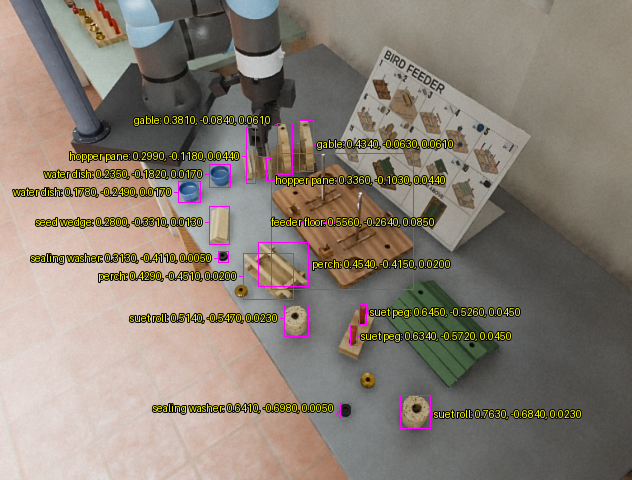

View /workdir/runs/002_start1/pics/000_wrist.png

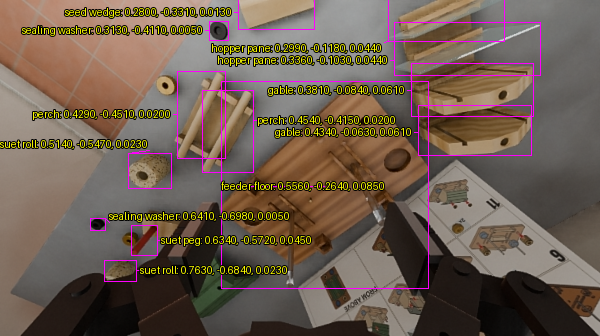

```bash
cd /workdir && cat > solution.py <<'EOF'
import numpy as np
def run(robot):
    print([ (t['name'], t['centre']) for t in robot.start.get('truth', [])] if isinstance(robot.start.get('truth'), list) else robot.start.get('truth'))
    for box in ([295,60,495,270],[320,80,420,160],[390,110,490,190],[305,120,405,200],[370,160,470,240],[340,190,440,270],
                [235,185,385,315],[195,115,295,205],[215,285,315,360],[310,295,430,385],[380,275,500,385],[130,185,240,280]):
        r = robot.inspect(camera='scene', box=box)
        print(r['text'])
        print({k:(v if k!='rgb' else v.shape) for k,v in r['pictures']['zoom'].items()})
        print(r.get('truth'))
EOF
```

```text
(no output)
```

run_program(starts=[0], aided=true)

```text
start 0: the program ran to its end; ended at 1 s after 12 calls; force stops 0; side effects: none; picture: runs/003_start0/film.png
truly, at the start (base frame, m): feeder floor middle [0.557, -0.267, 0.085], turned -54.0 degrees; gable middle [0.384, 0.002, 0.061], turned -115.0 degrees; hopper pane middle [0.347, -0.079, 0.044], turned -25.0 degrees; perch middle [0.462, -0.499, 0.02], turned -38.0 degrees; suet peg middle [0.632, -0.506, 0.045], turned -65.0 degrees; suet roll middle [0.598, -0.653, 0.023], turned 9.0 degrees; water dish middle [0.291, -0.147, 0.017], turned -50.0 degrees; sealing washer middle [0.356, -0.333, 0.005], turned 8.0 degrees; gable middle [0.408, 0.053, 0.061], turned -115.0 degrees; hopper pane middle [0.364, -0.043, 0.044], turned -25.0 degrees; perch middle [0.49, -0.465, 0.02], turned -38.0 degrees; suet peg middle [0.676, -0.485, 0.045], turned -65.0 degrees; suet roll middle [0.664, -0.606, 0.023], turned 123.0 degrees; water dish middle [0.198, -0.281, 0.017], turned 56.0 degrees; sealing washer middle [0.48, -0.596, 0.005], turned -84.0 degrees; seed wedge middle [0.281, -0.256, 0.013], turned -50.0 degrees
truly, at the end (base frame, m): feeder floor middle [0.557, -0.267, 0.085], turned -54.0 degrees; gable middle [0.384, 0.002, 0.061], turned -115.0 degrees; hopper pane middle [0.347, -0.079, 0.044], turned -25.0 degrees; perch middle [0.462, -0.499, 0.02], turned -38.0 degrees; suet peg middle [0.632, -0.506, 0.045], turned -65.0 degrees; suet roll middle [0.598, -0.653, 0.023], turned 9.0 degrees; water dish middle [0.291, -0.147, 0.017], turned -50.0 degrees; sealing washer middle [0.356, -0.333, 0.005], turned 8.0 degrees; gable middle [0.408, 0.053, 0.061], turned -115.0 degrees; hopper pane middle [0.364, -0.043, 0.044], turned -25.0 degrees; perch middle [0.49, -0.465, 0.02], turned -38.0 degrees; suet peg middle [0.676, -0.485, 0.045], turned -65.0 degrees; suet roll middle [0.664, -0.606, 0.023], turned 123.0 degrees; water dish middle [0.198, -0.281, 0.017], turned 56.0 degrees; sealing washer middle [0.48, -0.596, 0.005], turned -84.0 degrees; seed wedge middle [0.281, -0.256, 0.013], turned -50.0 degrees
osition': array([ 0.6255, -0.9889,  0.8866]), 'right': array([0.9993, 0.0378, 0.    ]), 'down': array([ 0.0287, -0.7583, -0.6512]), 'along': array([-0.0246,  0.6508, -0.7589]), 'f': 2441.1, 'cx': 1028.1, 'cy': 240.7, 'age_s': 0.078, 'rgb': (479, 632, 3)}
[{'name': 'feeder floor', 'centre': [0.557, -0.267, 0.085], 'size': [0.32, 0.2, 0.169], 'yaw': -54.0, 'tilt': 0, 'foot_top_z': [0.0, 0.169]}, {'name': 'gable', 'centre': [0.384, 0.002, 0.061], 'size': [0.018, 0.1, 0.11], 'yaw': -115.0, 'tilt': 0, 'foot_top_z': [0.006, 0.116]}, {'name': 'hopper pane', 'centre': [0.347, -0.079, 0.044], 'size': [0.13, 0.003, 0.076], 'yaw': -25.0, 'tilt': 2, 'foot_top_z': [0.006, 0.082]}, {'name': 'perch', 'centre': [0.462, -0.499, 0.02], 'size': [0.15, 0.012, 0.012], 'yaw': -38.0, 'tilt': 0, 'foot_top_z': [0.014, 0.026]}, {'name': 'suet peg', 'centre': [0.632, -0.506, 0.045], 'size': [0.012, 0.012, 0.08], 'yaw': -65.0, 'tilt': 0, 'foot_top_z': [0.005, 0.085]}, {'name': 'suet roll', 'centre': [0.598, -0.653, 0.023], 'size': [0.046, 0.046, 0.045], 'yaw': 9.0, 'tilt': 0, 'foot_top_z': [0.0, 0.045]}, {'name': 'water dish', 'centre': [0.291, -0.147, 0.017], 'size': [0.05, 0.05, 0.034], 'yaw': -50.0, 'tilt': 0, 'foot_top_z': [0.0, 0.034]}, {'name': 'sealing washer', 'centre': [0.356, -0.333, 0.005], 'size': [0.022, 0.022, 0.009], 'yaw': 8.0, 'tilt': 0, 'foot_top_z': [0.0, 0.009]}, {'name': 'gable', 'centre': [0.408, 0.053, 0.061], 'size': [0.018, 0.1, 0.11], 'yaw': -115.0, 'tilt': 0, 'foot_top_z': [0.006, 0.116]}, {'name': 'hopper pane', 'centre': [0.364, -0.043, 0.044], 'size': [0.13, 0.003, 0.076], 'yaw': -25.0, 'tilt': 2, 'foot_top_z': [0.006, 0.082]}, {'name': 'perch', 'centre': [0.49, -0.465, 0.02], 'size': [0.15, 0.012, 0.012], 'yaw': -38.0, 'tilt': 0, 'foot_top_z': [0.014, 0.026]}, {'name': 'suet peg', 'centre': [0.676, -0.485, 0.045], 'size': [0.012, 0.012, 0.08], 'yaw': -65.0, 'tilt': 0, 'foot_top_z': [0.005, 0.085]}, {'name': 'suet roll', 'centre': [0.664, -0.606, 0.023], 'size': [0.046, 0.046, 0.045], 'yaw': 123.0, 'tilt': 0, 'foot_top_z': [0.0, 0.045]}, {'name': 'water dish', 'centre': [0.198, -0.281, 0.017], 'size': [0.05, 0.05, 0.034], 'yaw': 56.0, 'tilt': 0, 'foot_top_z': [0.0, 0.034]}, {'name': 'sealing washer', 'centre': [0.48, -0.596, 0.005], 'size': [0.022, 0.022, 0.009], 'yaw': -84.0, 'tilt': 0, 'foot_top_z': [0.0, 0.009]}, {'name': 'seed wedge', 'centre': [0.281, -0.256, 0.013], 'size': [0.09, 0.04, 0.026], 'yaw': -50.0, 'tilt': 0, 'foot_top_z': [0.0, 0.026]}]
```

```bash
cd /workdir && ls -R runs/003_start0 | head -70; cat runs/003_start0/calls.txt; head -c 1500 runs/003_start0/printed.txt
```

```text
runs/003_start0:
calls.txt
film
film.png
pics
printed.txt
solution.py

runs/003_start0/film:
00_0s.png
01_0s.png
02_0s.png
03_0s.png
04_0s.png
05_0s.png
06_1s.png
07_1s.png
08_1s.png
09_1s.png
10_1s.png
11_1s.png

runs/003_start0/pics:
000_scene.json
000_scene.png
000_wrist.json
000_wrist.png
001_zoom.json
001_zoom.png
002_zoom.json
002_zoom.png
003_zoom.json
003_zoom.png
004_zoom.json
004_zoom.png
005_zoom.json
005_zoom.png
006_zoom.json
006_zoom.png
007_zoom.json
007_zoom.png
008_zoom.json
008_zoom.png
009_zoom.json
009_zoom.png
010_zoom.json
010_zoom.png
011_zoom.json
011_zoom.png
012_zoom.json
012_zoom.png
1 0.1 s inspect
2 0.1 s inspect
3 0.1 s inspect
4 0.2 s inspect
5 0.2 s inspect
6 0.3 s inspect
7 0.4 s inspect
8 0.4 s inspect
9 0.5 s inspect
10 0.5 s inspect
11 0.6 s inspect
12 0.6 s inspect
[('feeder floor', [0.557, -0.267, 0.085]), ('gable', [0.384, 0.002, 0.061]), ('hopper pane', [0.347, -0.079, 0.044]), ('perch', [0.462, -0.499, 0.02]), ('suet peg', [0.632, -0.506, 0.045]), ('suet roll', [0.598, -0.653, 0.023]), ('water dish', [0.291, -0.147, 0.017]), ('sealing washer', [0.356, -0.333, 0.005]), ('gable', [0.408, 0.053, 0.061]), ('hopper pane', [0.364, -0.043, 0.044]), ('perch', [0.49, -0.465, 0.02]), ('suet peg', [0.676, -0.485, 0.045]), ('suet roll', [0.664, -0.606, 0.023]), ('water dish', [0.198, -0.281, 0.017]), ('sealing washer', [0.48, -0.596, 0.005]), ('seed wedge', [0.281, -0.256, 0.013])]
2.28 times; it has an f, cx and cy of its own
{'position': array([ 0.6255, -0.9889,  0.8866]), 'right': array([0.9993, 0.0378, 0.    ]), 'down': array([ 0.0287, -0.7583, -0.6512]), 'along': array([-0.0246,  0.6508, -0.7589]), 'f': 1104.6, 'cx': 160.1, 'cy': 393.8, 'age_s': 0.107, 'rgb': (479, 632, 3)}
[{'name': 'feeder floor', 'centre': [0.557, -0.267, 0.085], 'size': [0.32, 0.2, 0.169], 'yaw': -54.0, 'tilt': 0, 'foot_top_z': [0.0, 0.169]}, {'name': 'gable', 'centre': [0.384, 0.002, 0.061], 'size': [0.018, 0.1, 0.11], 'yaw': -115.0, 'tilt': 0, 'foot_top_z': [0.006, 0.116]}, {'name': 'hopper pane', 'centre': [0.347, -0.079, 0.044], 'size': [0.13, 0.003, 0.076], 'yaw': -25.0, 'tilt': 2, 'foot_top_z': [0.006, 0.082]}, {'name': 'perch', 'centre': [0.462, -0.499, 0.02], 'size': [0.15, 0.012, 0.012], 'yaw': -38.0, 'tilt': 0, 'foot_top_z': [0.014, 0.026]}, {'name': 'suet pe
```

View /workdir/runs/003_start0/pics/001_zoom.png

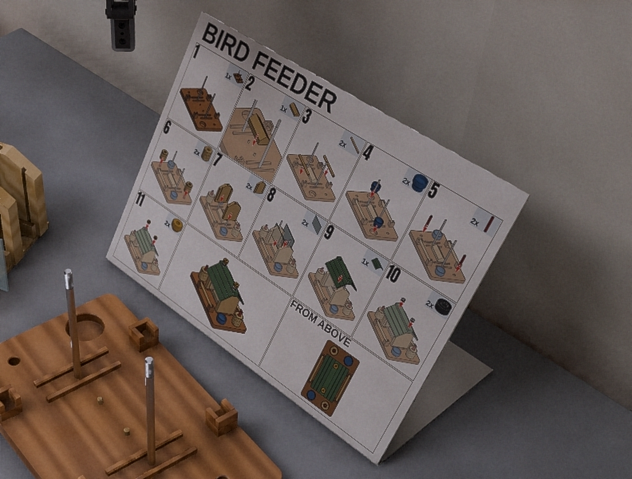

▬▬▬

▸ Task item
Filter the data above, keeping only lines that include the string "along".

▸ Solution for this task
osition': array([ 0.6255, -0.9889,  0.8866]), 'right': array([0.9993, 0.0378, 0.    ]), 'down': array([ 0.0287, -0.7583, -0.6512]), 'along': array([-0.0246,  0.6508, -0.7589]), 'f': 2441.1, 'cx': 1028.1, 'cy': 240.7, 'age_s': 0.078, 'rgb': (479, 632, 3)}
{'position': array([ 0.6255, -0.9889,  0.8866]), 'right': array([0.9993, 0.0378, 0.    ]), 'down': array([ 0.0287, -0.7583, -0.6512]), 'along': array([-0.0246,  0.6508, -0.7589]), 'f': 1104.6, 'cx': 160.1, 'cy': 393.8, 'age_s': 0.107, 'rgb': (479, 632, 3)}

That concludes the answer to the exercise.